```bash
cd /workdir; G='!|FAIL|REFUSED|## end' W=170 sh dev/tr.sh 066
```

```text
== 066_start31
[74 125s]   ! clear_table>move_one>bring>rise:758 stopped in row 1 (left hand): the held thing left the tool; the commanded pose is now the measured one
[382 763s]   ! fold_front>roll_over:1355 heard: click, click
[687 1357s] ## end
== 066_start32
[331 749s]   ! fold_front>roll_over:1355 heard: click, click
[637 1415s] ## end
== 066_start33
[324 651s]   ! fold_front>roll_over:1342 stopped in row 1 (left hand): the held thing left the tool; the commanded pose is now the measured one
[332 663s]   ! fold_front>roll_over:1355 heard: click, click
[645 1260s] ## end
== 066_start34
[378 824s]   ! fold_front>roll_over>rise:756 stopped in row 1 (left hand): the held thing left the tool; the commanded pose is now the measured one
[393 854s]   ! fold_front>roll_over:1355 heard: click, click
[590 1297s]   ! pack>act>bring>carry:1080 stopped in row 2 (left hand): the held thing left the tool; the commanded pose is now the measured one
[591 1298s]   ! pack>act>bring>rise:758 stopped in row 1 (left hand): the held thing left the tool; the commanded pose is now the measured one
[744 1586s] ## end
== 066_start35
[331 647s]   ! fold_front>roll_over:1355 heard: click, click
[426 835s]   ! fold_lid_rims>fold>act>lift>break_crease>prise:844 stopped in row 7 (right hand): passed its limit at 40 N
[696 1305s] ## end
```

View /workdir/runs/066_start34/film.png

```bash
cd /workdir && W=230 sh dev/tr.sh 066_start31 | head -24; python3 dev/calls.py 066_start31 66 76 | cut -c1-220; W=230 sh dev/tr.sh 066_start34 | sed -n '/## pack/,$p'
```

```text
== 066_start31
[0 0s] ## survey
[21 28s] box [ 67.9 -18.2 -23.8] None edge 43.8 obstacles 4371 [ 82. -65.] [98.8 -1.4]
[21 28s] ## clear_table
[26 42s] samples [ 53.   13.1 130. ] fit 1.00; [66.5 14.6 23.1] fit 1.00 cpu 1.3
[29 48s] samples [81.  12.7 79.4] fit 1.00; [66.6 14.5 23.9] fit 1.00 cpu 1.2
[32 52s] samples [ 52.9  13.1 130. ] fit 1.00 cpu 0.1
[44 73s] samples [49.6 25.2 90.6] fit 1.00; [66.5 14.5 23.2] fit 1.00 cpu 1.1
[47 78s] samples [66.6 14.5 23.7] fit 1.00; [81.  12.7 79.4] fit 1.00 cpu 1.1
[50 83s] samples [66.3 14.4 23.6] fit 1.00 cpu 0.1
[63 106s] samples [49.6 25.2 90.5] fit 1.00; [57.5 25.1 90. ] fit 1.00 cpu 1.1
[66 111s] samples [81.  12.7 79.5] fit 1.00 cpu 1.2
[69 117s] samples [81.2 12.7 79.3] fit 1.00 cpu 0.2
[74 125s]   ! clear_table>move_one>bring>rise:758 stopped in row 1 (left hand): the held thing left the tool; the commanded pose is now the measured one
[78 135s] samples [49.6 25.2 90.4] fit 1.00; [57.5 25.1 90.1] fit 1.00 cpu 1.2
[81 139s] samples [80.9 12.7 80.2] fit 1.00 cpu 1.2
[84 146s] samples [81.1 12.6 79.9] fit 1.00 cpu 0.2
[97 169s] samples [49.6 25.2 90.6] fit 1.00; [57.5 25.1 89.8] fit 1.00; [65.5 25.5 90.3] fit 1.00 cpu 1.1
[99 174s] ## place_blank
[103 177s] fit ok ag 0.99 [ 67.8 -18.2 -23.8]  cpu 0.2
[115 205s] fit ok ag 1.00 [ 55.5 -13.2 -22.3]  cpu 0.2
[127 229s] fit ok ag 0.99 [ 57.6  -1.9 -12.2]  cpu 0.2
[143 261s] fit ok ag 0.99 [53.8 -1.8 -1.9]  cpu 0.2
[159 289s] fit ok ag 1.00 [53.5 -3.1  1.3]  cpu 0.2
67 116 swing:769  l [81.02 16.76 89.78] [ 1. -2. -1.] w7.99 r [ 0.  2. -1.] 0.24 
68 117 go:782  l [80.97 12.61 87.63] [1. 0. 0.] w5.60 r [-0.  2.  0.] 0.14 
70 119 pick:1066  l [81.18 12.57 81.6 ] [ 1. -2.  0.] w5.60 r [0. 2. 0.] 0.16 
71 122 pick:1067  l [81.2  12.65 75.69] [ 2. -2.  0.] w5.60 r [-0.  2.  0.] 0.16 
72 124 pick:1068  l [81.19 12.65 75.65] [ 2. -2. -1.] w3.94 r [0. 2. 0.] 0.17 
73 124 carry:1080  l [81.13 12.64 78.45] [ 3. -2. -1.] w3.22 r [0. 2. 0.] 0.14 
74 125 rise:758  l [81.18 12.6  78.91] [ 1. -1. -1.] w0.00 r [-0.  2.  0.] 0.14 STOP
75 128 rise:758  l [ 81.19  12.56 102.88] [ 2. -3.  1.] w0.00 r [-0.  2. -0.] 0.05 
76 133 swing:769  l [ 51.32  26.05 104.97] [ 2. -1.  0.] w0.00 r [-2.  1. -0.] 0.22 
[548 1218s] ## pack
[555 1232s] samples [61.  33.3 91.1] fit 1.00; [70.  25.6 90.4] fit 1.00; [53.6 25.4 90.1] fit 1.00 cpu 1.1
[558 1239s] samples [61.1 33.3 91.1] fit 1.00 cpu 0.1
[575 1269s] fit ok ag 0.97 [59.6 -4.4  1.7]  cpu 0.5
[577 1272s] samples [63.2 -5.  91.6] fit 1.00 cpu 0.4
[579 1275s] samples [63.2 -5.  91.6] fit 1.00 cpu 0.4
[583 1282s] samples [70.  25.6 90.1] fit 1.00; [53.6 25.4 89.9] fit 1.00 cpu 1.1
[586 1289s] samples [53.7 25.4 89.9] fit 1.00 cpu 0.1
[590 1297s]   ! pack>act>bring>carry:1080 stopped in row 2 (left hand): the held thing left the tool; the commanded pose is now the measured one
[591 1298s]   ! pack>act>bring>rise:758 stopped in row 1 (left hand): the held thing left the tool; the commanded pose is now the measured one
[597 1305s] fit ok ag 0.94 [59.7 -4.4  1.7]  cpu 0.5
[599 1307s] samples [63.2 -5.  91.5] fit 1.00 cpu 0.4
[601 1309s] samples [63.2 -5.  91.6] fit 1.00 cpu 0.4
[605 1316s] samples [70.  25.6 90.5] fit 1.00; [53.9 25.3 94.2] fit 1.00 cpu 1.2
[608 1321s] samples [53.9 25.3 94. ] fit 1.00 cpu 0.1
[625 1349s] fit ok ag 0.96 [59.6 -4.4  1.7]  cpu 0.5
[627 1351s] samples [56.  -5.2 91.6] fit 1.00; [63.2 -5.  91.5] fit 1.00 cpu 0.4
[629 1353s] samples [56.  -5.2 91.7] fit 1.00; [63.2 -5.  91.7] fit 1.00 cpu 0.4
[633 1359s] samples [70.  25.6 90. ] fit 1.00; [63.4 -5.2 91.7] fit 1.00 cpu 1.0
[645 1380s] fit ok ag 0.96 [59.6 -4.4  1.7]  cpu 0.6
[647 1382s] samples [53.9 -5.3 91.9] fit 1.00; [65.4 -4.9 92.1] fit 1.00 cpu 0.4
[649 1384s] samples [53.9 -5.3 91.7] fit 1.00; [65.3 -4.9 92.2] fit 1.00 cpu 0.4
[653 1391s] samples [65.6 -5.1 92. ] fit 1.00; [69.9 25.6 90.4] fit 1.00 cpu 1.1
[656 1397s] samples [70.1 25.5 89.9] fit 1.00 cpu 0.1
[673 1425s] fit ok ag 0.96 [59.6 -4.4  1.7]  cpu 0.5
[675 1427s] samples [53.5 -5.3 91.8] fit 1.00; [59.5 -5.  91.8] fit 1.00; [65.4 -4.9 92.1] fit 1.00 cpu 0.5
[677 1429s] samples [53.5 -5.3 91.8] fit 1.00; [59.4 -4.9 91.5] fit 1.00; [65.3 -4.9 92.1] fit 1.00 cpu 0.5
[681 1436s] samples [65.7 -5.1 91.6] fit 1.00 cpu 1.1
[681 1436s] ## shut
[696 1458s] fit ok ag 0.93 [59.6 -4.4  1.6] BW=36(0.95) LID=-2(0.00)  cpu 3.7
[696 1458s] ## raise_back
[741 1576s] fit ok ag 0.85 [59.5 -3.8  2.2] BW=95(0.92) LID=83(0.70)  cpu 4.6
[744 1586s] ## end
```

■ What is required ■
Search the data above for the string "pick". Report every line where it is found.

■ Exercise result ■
70 119 pick:1066  l [81.18 12.57 81.6 ] [ 1. -2.  0.] w5.60 r [0. 2. 0.] 0.16 
71 122 pick:1067  l [81.2  12.65 75.69] [ 2. -2.  0.] w5.60 r [-0.  2.  0.] 0.16 
72 124 pick:1068  l [81.19 12.65 75.65] [ 2. -2. -1.] w3.94 r [0. 2. 0.] 0.17 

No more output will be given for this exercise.